La Motivazione della Corte
Il TAR ha respinto in via preliminare l’eccezione di difetto di giurisdizione, richiamando l’orientamento per cui la cognizione spetta al giudice amministrativo quando la contestazione non riguardi un inadempimento del beneficiario, ma la diversa valutazione dell’amministrazione circa un requisito di ammissione al contributo, in una fase successiva alla concessione provvisoria, che coinvolge l’esercizio del potere di autotutela.
Rigettate anche le eccezioni di tardività, il Collegio ha ritenuto che la lettera di erogazione e la relazione del soggetto attuatore costituissero atti endoprocedimentali non direttamente lesivi e non vincolanti per l’amministrazione.
Nel merito, il giudice ha ricostruito la natura del contratto di locazione finanziaria, distinguendo il rapporto di godimento dal separato contratto di compravendita tra concedente e fornitore.
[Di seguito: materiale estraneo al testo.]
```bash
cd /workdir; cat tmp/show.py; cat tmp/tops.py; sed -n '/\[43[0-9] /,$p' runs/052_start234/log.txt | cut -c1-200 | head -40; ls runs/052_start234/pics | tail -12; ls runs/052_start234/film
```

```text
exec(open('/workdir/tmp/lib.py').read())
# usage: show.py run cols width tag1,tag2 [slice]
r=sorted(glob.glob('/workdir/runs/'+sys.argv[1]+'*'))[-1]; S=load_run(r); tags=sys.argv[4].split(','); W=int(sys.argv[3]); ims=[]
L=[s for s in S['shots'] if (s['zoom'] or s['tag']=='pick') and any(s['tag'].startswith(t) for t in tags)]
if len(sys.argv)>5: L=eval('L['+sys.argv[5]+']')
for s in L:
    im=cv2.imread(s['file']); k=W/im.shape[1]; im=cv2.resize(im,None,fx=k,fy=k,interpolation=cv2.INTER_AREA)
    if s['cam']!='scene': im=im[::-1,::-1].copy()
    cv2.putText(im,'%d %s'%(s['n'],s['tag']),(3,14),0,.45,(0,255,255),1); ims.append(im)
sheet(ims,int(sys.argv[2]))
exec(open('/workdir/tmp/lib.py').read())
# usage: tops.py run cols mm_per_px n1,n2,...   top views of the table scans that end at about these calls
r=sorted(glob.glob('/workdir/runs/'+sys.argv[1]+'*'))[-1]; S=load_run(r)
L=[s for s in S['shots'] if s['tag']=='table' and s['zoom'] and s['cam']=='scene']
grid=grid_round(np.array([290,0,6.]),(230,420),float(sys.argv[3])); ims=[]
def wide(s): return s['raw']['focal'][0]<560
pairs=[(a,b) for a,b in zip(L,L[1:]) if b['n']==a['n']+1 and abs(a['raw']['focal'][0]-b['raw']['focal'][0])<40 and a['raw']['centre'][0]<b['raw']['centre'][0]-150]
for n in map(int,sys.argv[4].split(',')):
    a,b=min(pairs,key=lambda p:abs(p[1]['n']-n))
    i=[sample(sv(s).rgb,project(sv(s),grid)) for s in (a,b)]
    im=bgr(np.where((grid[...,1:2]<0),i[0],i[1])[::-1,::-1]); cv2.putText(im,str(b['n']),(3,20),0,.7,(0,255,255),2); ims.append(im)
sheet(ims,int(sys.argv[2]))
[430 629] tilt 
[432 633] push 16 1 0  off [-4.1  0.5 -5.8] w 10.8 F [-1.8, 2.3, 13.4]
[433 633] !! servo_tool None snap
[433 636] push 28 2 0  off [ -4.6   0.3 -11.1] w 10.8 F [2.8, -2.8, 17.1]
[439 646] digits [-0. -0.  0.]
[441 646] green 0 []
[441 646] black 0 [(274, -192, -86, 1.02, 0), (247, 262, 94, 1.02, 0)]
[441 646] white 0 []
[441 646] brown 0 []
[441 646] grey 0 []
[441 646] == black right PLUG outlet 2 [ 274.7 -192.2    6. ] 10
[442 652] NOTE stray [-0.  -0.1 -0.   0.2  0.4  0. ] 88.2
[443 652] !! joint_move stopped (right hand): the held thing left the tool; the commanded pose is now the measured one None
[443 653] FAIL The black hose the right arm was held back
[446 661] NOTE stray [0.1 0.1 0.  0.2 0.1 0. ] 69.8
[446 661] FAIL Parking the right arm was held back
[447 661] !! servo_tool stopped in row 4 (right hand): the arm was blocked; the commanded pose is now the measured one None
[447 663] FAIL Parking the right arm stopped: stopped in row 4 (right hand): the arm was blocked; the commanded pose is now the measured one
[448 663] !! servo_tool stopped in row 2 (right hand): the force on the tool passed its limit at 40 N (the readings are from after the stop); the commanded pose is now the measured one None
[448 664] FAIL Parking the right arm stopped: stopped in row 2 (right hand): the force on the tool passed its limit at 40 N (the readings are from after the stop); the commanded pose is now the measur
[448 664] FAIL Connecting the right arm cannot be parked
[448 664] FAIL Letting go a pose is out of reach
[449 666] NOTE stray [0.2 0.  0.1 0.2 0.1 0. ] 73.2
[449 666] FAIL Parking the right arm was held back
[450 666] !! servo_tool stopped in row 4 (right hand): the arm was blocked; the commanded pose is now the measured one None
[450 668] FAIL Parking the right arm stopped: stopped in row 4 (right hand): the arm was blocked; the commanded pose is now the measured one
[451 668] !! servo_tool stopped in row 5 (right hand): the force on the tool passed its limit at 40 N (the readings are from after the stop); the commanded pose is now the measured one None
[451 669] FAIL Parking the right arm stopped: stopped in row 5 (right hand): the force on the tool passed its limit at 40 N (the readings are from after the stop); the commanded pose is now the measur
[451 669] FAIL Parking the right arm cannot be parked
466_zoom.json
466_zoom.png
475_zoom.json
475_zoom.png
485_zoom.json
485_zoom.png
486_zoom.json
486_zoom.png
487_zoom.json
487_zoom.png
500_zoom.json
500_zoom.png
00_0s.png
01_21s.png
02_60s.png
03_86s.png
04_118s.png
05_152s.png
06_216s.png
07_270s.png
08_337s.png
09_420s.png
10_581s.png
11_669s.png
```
Il pagamento effettuato dall’utilizzatore direttamente al fornitore, in esecuzione di un’espressa clausola contrattuale, vale come adempimento nei confronti dell’intermediario secondo il meccanismo della delegazione passiva, essendo il versamento imputabile al concedente.
Alla luce di tale ricostruzione, il versamento diretto al fornitore risulta conforme all’art. 15, c. 9, delle disposizioni del bando, la cui finalità è garantire la tracciabilità delle spese e la loro effettiva ricaduta sul beneficiario. L’accoglimento del ricorso è stato ulteriormente motivato dalla circostanza che la stessa amministrazione aveva ritenuto ammissibile la spesa in sede di concessione provvisoria, avendo la società assolto all’onere di dichiarare le modalità di pagamento.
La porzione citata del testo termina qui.